Why was that? Because the sizes of drill and bolts are not consistent with each other — one is in metric (like milli-metre) and the other is in imperial (like inch).

In wider fields, there have been consequences in a grand scale. Arguably the most famous one is Mars Climate Orbiter developed and launched by NASA in 1998. The mission failed ultimately due to the inconsistency in the units used in a crucial software — metric and imperial — which means the waste of some 660 million US-dollars.

Or, close to you, I am sure you have encountered the cases feet and metres were confused, if you climb in Britain regularly. You had been told or believed it would be only 30 feet, but it turned out to be 30 metres, and so on.

Units are like language. If two parties speak different languages to each other, and if they believe they are speaking the same language, that only produces a confusion and miscommunication. Imagine an American guy talking about pants, then what he means is probably not knickers…. Let's make the units right always.

Unit of force

So, here in this post, I summarise arguably the most important physical unit used in climbing, as the starting point.

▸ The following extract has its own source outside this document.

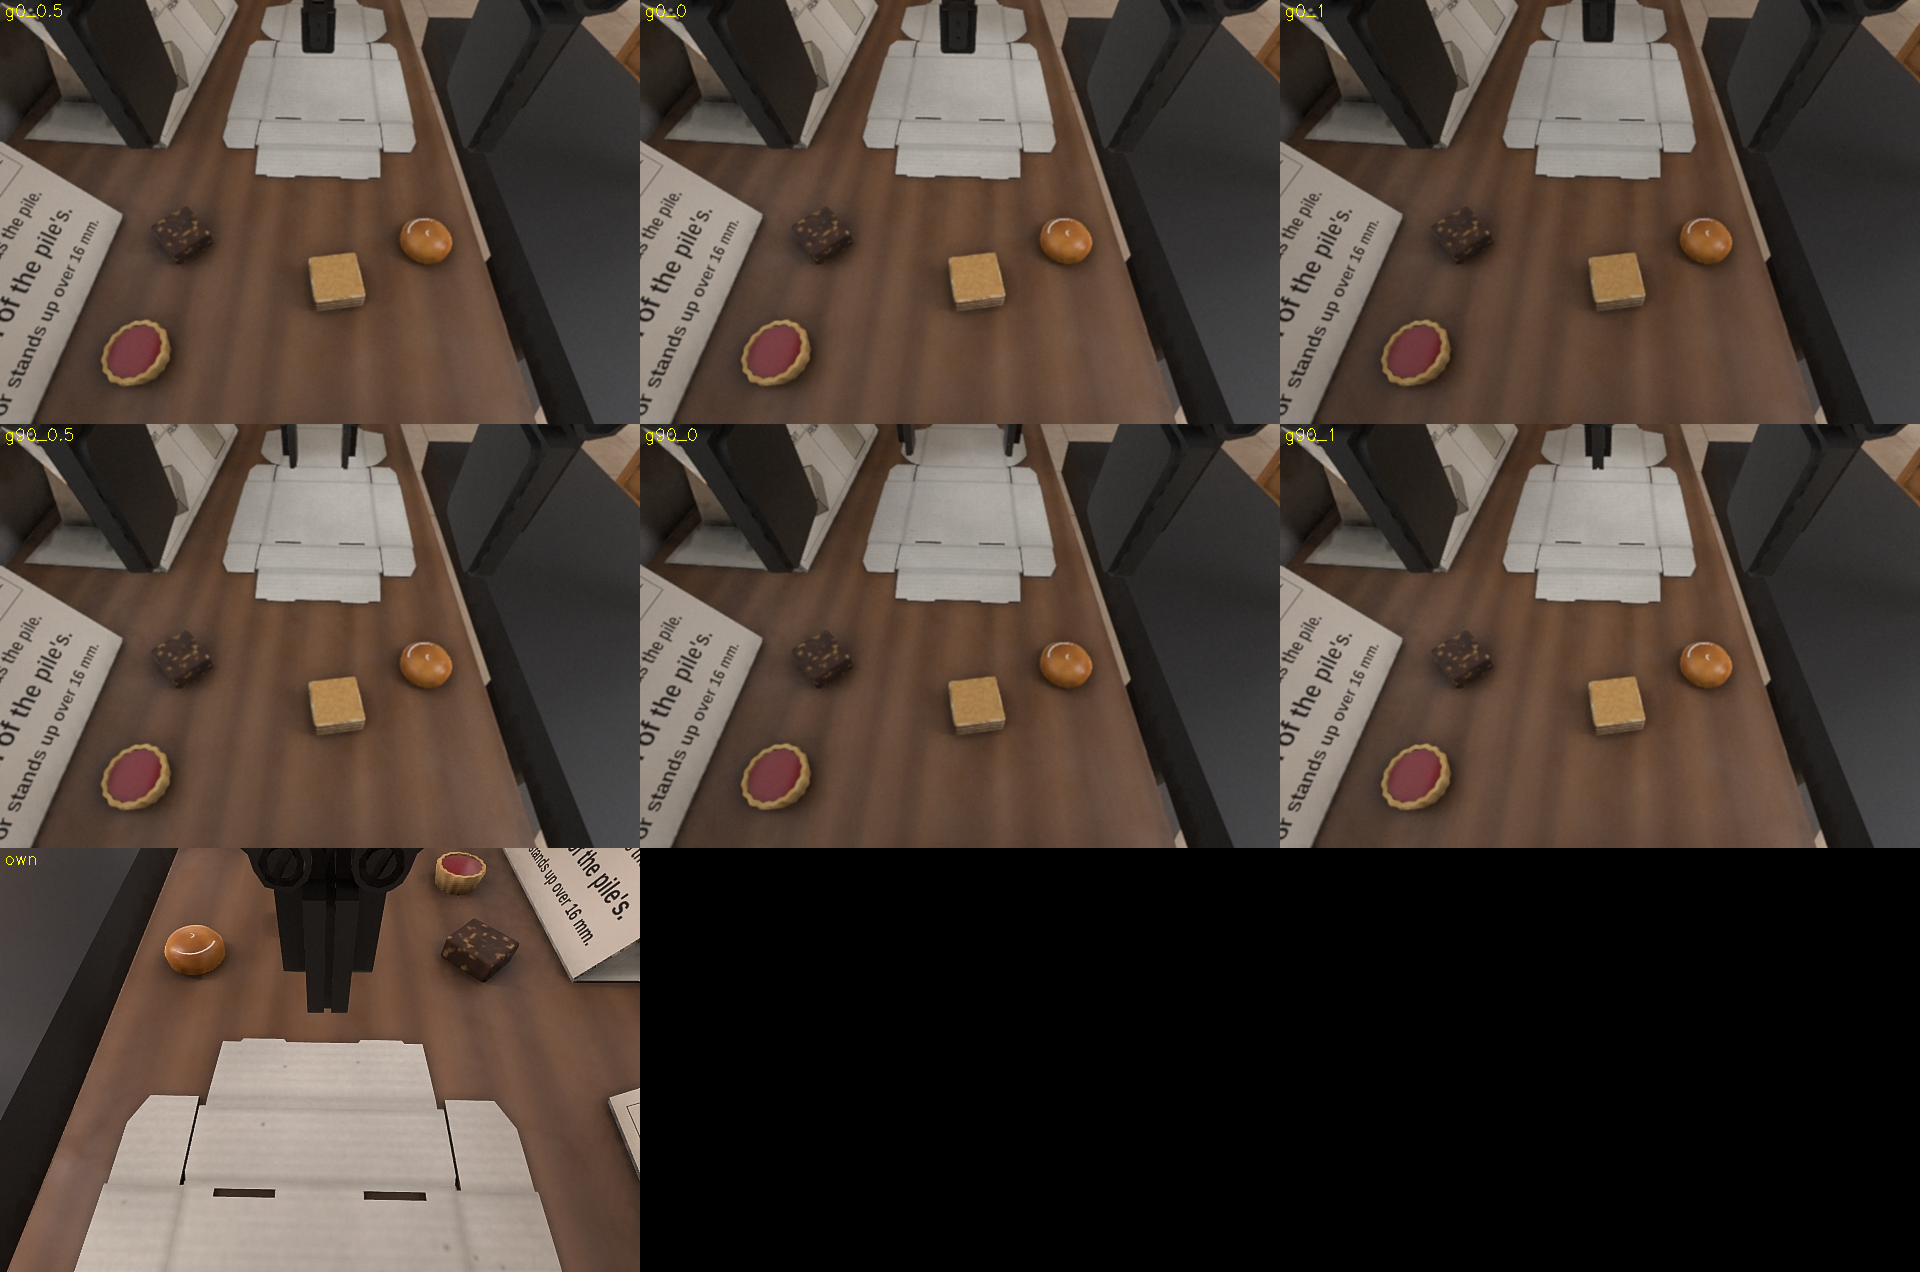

First, throughout all my posts I only use the metric unit, called SI (or MKSA) unit, and I do not use imperial ones. Climbing is the world-wide activity, so let's keep them universal.

The standard unit for the force in the metric system is Newton, denoted as N. In the field of climbing, kN, namely the unit of 1000 N, is usually used, as that is the range we encounter in most of the real climbing situations.

What is 1 kN? It is the gravitational force the earth pulls an object of the weight of roughly 102 kg (or 225 pounds in the imperial unit, or roughly 16 stones) at the surface towards its centre, namely, vertically downward. As a rough and easy-to-remember guide, the static weight of 100 kg corresponds to 1 kN.

1 kN ≈ 100 kgf

A little deeper in physics

For those who have a basic knowledge of physics, this relation is easy to remember. For the gravitation, F = mg, where F is a force in Newton, m is a mass in kilo-gramme and g is the gravitational-acceleration constant of 9.8 [m/s²] (you must have learnt this value to death!). Hence 1 kg corresponds to 9.8 N, or more roughly, 10 N. So, 100 kg corresponds to 1 kN.

There is another expression of the force: kgf, which stands for kilo-gramme force. As you would expect, 102 kgf is 1 kN. I might use this unit occasionally, quoted in a pair of parentheses as a reference, following the main value in (kilo-)Newton, to help readers have a clearer idea of the number, but will never use this unit alone.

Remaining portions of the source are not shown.